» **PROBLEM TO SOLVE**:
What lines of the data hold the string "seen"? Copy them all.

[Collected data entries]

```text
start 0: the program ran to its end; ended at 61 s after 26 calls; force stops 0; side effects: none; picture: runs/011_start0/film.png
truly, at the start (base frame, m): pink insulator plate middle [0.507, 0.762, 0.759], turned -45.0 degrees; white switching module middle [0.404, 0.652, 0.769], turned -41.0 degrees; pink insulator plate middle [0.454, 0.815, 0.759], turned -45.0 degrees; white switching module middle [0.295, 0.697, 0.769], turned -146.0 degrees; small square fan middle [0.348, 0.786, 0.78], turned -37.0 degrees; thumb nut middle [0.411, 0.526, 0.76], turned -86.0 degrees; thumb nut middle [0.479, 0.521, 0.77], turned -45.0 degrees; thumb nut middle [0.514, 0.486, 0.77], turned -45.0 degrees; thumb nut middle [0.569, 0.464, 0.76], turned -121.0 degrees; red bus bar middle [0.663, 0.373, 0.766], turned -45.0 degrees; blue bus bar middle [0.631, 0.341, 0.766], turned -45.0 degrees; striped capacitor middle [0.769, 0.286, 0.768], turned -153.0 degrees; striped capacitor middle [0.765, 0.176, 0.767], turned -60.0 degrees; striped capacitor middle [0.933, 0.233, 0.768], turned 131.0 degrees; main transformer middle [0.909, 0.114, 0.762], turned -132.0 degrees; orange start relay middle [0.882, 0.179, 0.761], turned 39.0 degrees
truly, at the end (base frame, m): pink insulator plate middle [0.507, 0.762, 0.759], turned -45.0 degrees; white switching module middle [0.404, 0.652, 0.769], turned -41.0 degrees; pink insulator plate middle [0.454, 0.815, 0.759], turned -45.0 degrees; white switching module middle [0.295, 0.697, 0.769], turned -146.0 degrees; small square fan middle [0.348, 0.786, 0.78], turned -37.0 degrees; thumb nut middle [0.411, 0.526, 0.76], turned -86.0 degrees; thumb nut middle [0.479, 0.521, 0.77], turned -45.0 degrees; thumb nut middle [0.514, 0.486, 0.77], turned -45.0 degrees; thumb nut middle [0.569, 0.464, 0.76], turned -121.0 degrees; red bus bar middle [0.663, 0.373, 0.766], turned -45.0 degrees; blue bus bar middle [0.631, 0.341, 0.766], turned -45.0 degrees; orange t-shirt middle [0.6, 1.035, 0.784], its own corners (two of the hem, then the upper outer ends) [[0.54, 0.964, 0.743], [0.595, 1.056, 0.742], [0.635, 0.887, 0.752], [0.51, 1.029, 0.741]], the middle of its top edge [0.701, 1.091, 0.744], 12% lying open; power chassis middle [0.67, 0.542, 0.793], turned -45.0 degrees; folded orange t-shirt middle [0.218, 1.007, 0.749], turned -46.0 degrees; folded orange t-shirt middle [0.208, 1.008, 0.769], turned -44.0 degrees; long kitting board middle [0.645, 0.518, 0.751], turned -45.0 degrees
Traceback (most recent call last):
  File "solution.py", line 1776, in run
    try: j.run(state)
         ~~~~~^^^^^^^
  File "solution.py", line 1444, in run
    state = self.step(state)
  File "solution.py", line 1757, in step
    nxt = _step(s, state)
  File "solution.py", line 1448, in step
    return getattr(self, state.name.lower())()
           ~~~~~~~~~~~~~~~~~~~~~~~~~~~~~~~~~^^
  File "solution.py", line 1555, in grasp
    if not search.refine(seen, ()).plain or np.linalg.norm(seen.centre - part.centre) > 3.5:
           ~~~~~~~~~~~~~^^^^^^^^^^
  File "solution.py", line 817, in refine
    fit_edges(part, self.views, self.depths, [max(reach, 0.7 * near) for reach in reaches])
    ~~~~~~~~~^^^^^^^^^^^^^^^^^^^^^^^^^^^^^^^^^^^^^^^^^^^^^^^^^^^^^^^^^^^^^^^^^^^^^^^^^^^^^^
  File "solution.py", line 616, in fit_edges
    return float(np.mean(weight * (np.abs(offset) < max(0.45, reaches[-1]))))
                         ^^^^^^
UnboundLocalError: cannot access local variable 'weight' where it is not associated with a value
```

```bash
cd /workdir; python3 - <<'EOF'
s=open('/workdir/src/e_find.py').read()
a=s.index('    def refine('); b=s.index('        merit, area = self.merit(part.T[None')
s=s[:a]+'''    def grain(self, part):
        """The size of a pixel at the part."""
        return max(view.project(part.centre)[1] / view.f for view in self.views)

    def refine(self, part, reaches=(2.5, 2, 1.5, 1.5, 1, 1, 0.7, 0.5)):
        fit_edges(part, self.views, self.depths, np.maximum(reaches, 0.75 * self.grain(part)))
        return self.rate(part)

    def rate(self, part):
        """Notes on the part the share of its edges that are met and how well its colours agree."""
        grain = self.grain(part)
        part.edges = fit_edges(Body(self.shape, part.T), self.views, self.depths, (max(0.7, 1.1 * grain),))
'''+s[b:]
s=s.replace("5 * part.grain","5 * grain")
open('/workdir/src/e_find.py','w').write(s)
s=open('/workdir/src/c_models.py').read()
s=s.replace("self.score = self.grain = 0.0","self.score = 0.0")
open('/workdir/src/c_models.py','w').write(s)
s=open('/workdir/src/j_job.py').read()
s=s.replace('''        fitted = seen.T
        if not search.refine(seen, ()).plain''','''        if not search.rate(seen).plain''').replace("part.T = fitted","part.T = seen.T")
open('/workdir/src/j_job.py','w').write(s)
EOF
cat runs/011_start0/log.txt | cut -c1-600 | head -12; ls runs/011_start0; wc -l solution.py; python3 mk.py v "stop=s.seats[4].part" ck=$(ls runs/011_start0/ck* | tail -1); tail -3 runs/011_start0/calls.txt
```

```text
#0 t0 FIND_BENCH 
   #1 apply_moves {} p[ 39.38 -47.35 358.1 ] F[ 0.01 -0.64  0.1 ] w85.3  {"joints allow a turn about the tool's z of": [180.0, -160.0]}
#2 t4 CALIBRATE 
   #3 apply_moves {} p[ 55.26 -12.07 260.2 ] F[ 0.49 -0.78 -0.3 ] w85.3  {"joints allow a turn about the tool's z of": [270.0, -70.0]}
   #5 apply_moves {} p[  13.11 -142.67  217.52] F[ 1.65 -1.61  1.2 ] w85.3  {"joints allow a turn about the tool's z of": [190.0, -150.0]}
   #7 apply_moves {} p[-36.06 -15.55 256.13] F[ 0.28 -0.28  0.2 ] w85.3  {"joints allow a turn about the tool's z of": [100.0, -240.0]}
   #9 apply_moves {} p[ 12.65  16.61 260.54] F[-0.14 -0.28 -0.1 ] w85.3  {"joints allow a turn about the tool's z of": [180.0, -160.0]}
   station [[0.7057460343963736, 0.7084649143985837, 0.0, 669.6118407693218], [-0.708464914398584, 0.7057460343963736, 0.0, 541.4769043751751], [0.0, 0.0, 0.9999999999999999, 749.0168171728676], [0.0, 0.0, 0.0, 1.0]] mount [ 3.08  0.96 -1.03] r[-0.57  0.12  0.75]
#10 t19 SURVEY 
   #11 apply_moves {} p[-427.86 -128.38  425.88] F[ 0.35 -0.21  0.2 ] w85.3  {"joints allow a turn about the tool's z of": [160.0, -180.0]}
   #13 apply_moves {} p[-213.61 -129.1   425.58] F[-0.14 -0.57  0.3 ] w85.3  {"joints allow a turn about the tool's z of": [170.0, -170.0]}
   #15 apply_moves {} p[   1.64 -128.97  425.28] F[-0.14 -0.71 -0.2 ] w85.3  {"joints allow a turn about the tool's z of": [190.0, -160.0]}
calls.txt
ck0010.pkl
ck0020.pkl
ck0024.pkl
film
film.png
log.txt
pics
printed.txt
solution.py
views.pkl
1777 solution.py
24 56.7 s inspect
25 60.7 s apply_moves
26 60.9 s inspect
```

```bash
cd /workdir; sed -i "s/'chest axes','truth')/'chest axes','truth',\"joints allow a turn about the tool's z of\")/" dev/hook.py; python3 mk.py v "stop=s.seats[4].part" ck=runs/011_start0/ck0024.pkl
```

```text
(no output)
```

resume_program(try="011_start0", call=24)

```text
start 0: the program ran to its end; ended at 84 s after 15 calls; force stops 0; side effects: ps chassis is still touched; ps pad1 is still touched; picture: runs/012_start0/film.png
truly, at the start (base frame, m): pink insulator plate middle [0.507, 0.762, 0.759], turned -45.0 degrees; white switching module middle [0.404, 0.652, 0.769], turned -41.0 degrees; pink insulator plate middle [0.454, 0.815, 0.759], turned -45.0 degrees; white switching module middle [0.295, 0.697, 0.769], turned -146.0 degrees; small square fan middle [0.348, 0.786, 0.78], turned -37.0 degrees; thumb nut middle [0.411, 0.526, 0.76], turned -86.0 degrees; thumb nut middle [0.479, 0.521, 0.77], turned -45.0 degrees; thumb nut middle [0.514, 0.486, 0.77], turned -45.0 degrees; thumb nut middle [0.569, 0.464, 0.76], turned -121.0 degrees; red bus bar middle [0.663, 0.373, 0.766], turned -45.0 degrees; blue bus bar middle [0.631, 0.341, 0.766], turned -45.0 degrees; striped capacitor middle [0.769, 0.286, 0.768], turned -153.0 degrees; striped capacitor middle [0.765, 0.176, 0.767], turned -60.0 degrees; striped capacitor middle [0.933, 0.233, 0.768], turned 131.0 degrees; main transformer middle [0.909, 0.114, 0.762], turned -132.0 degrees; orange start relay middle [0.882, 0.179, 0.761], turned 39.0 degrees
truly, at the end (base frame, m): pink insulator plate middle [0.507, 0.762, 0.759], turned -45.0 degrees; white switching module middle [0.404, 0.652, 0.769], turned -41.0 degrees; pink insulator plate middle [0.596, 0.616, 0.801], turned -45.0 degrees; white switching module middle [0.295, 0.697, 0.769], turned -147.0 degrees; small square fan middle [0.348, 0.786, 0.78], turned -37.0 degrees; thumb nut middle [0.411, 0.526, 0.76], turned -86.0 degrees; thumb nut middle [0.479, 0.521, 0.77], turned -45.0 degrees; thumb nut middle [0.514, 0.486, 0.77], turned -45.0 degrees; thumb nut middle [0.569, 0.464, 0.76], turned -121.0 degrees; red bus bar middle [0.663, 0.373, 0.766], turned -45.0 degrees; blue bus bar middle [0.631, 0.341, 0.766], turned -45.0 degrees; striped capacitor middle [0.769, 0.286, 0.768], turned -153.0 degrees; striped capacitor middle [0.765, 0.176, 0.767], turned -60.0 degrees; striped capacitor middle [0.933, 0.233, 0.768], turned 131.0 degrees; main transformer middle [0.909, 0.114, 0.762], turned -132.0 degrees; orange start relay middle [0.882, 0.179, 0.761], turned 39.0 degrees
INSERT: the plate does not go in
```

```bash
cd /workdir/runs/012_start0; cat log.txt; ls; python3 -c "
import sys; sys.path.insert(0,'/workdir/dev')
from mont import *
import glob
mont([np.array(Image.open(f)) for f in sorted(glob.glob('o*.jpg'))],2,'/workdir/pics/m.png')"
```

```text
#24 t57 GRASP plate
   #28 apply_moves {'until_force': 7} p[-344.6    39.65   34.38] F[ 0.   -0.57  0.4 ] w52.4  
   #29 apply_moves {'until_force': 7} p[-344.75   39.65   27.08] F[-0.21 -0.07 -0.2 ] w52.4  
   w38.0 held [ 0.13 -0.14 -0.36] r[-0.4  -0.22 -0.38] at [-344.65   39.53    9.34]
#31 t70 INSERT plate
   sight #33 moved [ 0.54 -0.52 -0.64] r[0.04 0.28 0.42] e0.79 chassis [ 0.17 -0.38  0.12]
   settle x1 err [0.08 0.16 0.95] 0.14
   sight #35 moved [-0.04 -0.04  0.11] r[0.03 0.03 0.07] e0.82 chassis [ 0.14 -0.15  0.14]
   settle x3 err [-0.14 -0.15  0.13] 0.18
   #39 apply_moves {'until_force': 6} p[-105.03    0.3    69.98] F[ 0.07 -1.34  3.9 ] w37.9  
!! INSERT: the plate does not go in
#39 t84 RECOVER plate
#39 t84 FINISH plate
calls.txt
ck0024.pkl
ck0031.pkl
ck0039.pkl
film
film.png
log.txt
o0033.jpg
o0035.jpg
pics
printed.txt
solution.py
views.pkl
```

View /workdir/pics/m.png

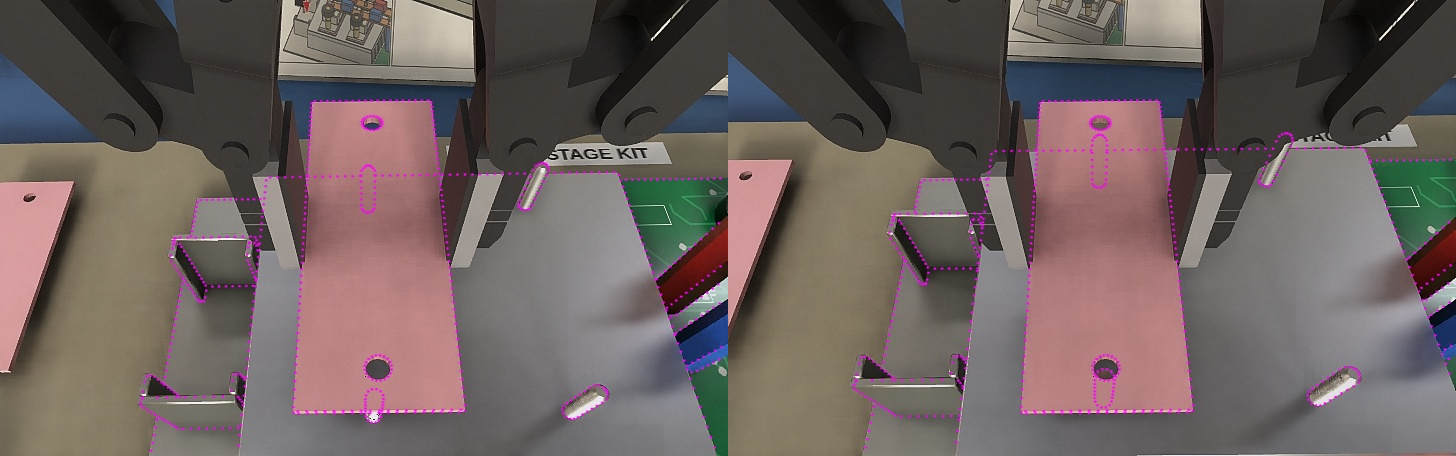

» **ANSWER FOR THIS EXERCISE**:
    if not search.refine(seen, ()).plain or np.linalg.norm(seen.centre - part.centre) > 3.5:
s=s.replace('''        fitted = seen.T
        if not search.refine(seen, ()).plain''','''        if not search.rate(seen).plain''').replace("part.T = fitted","part.T = seen.T")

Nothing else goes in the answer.